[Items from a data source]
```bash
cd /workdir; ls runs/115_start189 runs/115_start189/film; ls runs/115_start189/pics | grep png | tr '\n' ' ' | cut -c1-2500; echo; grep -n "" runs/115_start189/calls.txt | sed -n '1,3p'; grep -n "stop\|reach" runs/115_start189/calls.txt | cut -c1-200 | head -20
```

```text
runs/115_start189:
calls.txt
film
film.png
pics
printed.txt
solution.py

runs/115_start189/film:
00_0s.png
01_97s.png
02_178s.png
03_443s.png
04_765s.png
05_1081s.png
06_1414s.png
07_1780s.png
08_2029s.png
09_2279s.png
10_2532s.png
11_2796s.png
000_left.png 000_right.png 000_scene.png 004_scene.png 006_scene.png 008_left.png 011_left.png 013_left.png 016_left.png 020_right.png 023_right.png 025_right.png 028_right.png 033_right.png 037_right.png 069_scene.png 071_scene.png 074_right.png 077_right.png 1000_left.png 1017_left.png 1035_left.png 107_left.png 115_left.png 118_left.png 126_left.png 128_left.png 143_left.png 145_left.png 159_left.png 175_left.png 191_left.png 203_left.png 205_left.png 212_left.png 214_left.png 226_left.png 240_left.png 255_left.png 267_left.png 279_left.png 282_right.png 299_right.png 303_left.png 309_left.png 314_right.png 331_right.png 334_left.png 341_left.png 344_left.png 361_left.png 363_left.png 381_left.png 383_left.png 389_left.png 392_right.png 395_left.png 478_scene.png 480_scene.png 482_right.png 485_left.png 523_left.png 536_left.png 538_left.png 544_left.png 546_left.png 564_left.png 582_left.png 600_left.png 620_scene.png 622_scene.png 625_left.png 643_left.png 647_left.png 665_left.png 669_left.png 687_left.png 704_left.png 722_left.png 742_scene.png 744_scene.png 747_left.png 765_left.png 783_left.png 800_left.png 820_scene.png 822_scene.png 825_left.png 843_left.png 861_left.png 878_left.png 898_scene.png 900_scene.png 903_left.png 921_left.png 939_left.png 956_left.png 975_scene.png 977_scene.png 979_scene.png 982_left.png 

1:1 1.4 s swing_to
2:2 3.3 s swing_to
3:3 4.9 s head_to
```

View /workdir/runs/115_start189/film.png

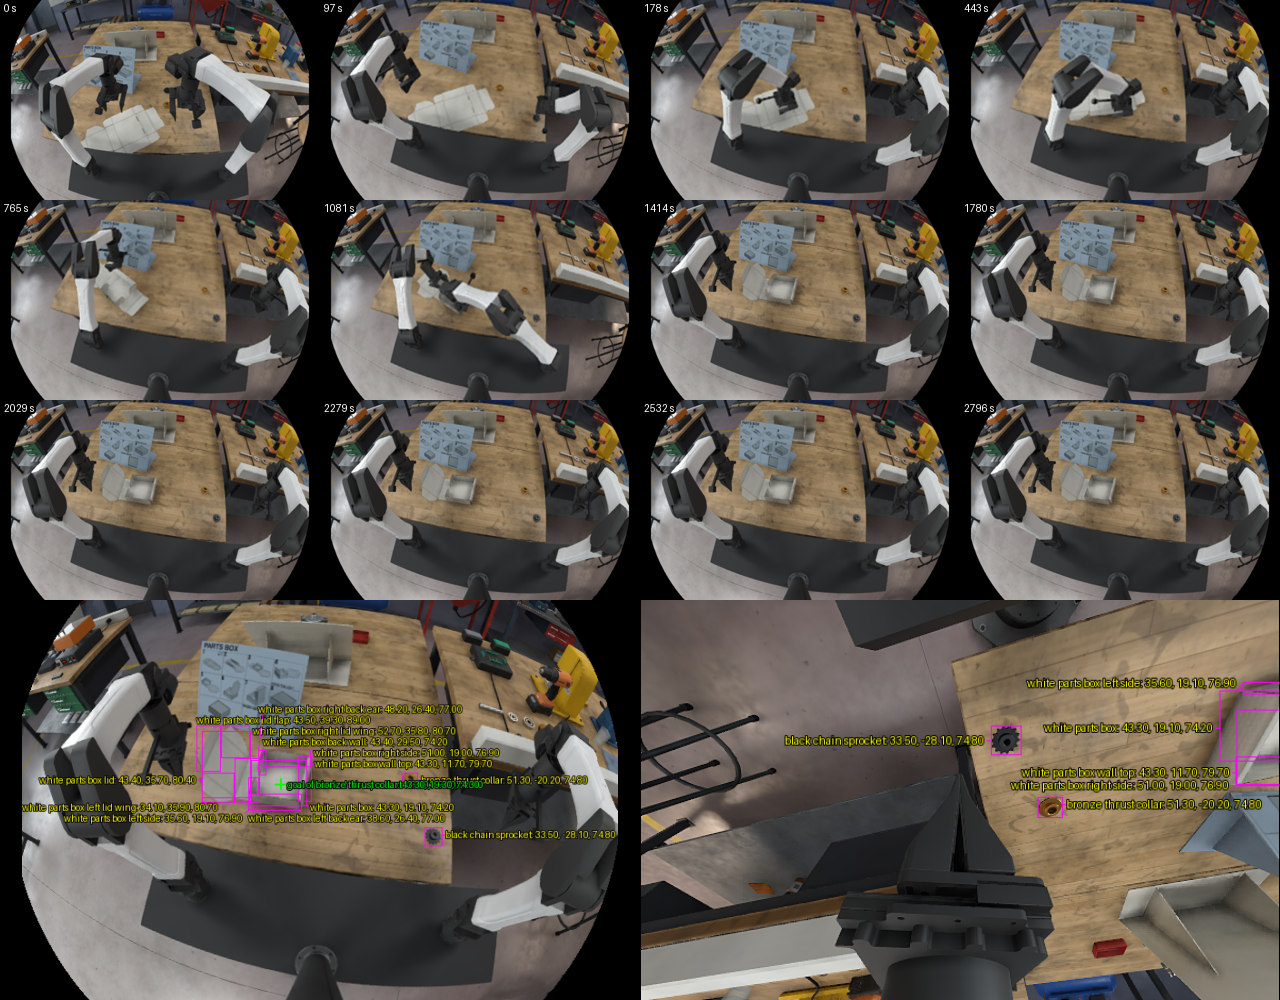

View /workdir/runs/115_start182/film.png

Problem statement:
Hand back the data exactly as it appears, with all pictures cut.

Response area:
```bash
cd /workdir; ls runs/115_start189 runs/115_start189/film; ls runs/115_start189/pics | grep png | tr '\n' ' ' | cut -c1-2500; echo; grep -n "" runs/115_start189/calls.txt | sed -n '1,3p'; grep -n "stop\|reach" runs/115_start189/calls.txt | cut -c1-200 | head -20
```

```text
runs/115_start189:
calls.txt
film
film.png
pics
printed.txt
solution.py

runs/115_start189/film:
00_0s.png
01_97s.png
02_178s.png
03_443s.png
04_765s.png
05_1081s.png
06_1414s.png
07_1780s.png
08_2029s.png
09_2279s.png
10_2532s.png
11_2796s.png
000_left.png 000_right.png 000_scene.png 004_scene.png 006_scene.png 008_left.png 011_left.png 013_left.png 016_left.png 020_right.png 023_right.png 025_right.png 028_right.png 033_right.png 037_right.png 069_scene.png 071_scene.png 074_right.png 077_right.png 1000_left.png 1017_left.png 1035_left.png 107_left.png 115_left.png 118_left.png 126_left.png 128_left.png 143_left.png 145_left.png 159_left.png 175_left.png 191_left.png 203_left.png 205_left.png 212_left.png 214_left.png 226_left.png 240_left.png 255_left.png 267_left.png 279_left.png 282_right.png 299_right.png 303_left.png 309_left.png 314_right.png 331_right.png 334_left.png 341_left.png 344_left.png 361_left.png 363_left.png 381_left.png 383_left.png 389_left.png 392_right.png 395_left.png 478_scene.png 480_scene.png 482_right.png 485_left.png 523_left.png 536_left.png 538_left.png 544_left.png 546_left.png 564_left.png 582_left.png 600_left.png 620_scene.png 622_scene.png 625_left.png 643_left.png 647_left.png 665_left.png 669_left.png 687_left.png 704_left.png 722_left.png 742_scene.png 744_scene.png 747_left.png 765_left.png 783_left.png 800_left.png 820_scene.png 822_scene.png 825_left.png 843_left.png 861_left.png 878_left.png 898_scene.png 900_scene.png 903_left.png 921_left.png 939_left.png 956_left.png 975_scene.png 977_scene.png 979_scene.png 982_left.png 

1:1 1.4 s swing_to
2:2 3.3 s swing_to
3:3 4.9 s head_to
```

View /workdir/runs/115_start189/film.png


View /workdir/runs/115_start182/film.png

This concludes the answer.